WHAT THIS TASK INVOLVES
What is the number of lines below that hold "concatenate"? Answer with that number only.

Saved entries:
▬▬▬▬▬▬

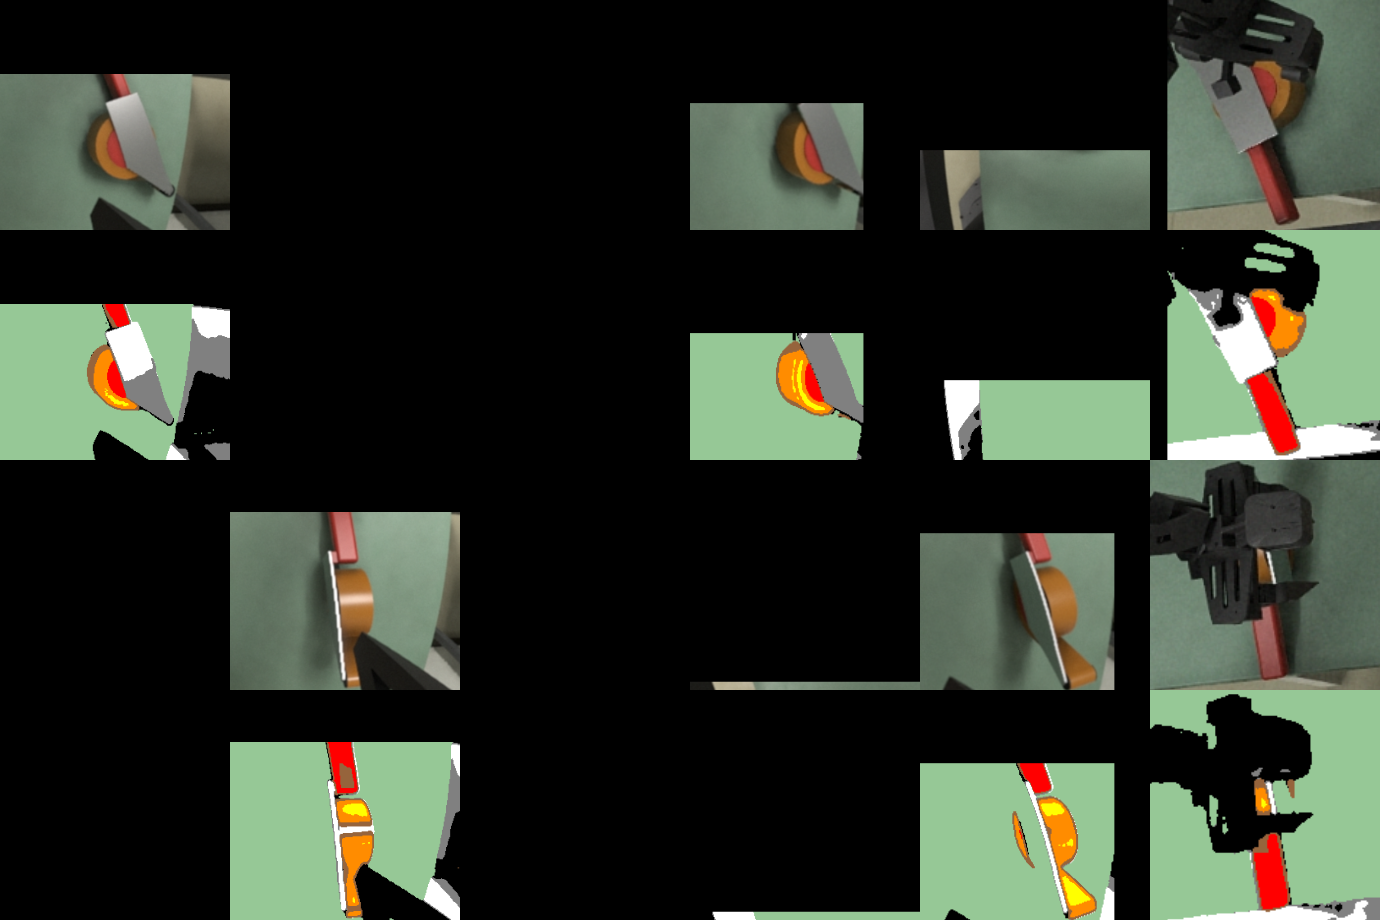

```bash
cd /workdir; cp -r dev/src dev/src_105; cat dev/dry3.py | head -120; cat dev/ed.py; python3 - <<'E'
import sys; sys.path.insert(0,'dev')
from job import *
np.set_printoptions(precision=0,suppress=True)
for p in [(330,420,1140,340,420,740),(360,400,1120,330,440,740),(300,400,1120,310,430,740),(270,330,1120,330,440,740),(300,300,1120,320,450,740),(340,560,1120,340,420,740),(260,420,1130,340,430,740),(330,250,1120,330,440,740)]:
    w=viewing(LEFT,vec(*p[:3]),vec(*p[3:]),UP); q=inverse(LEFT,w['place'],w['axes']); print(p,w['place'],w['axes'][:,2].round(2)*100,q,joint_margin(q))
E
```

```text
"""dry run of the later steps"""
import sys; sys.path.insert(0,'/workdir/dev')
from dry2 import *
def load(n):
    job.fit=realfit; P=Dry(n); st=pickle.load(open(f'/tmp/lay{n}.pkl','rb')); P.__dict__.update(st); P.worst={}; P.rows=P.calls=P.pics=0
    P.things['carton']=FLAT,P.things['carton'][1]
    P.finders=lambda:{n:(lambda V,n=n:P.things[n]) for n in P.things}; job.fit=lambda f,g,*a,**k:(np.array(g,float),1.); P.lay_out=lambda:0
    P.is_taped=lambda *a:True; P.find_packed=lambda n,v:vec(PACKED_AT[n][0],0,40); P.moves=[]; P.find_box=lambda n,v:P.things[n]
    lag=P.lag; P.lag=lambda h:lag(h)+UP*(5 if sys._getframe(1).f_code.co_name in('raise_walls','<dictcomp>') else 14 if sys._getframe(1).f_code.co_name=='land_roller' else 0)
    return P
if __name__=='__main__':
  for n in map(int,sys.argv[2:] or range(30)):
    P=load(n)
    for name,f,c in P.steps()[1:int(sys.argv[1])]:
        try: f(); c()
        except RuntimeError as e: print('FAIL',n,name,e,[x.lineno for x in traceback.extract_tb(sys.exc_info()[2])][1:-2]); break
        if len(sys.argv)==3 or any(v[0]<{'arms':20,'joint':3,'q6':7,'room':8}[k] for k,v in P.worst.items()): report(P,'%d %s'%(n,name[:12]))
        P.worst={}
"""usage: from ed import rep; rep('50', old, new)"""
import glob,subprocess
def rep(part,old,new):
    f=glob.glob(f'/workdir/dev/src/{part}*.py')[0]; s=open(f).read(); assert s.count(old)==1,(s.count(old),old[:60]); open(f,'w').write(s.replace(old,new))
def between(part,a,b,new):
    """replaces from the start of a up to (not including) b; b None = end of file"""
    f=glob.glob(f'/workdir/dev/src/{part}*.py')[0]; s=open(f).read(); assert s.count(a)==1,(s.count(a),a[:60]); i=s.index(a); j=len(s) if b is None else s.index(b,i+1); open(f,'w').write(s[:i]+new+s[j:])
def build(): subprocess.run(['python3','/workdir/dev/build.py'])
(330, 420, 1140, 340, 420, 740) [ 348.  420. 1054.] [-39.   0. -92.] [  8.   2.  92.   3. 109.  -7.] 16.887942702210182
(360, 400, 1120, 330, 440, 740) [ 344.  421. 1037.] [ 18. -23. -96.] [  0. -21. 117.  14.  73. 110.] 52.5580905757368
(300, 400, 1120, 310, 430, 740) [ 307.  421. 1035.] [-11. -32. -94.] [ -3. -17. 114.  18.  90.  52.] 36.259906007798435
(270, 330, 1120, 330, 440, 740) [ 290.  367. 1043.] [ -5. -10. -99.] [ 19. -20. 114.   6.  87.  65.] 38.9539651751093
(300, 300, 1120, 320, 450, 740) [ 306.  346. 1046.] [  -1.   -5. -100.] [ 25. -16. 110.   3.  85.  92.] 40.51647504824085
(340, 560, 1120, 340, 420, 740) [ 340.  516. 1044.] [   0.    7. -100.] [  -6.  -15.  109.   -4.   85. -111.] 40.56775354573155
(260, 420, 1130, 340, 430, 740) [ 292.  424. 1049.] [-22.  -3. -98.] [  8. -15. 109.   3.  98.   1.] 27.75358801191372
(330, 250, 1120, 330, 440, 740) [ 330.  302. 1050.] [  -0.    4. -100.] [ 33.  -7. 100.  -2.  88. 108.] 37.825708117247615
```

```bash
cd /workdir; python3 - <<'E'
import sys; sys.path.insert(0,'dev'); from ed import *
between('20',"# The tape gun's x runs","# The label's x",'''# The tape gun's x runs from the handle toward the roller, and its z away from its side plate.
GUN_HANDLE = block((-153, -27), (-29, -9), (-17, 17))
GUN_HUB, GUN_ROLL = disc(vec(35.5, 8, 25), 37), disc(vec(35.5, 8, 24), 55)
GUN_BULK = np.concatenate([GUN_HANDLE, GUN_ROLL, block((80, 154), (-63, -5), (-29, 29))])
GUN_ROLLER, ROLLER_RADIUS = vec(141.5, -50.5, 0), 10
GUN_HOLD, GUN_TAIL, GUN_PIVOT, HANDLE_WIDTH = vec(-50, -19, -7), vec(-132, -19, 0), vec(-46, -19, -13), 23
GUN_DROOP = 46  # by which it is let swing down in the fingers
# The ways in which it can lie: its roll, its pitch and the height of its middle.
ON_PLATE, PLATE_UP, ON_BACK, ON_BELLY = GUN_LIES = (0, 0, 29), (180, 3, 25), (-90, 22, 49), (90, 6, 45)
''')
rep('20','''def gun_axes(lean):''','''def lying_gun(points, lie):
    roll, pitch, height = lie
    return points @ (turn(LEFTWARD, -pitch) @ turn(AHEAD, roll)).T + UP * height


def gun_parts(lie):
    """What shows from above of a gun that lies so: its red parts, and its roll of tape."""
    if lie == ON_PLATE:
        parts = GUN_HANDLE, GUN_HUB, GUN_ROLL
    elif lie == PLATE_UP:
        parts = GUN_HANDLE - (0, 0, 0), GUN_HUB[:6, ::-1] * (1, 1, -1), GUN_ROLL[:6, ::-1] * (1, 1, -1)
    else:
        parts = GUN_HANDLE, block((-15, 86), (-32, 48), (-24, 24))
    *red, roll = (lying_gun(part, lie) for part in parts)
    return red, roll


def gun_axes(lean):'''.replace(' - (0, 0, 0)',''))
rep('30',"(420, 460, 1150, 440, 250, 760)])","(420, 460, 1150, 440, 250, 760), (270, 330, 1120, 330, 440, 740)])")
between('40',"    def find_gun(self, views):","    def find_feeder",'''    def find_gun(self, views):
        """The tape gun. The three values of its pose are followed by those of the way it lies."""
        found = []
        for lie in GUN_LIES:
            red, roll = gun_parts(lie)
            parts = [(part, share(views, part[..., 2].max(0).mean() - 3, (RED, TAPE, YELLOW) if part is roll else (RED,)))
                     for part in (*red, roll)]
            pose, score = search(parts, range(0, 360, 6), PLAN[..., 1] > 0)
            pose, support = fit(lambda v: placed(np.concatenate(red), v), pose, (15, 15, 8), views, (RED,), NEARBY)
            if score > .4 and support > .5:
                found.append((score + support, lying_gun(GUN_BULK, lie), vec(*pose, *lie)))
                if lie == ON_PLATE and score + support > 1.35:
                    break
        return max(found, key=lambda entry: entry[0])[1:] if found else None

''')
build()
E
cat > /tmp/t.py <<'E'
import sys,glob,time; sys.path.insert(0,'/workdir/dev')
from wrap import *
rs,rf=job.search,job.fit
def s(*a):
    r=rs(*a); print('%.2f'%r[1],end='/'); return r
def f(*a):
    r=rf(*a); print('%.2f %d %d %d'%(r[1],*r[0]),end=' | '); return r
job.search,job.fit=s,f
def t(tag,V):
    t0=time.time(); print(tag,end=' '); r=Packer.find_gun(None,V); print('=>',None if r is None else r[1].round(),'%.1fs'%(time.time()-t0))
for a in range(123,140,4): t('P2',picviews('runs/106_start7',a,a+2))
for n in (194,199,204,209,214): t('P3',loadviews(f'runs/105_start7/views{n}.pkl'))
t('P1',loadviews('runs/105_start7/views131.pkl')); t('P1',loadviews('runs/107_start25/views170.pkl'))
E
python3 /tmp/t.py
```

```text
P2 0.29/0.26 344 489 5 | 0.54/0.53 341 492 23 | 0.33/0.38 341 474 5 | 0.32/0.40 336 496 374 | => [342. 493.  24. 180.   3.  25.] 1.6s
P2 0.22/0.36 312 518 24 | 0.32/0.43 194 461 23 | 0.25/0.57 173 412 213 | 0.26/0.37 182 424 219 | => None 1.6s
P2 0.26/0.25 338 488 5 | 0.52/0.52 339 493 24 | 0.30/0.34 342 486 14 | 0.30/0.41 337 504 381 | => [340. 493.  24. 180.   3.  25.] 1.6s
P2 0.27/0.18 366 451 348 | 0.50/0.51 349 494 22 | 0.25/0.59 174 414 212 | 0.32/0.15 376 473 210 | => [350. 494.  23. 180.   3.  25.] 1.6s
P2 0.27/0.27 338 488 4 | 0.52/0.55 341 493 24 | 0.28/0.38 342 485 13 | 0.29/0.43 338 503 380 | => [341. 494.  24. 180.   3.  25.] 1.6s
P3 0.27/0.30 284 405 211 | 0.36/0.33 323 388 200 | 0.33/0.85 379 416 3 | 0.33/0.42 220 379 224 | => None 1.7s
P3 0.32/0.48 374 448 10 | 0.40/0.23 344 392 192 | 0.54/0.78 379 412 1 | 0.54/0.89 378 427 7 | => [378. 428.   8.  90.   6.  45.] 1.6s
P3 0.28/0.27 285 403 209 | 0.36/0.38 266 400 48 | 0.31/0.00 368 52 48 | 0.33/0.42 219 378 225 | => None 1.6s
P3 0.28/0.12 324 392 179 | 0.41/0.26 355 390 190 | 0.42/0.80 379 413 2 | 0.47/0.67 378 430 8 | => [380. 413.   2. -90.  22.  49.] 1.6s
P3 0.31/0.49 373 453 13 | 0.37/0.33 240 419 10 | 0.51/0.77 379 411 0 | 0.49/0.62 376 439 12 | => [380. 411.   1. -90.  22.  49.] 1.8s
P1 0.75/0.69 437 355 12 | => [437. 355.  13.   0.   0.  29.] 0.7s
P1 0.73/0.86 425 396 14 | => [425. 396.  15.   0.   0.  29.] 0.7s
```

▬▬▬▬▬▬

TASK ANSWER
2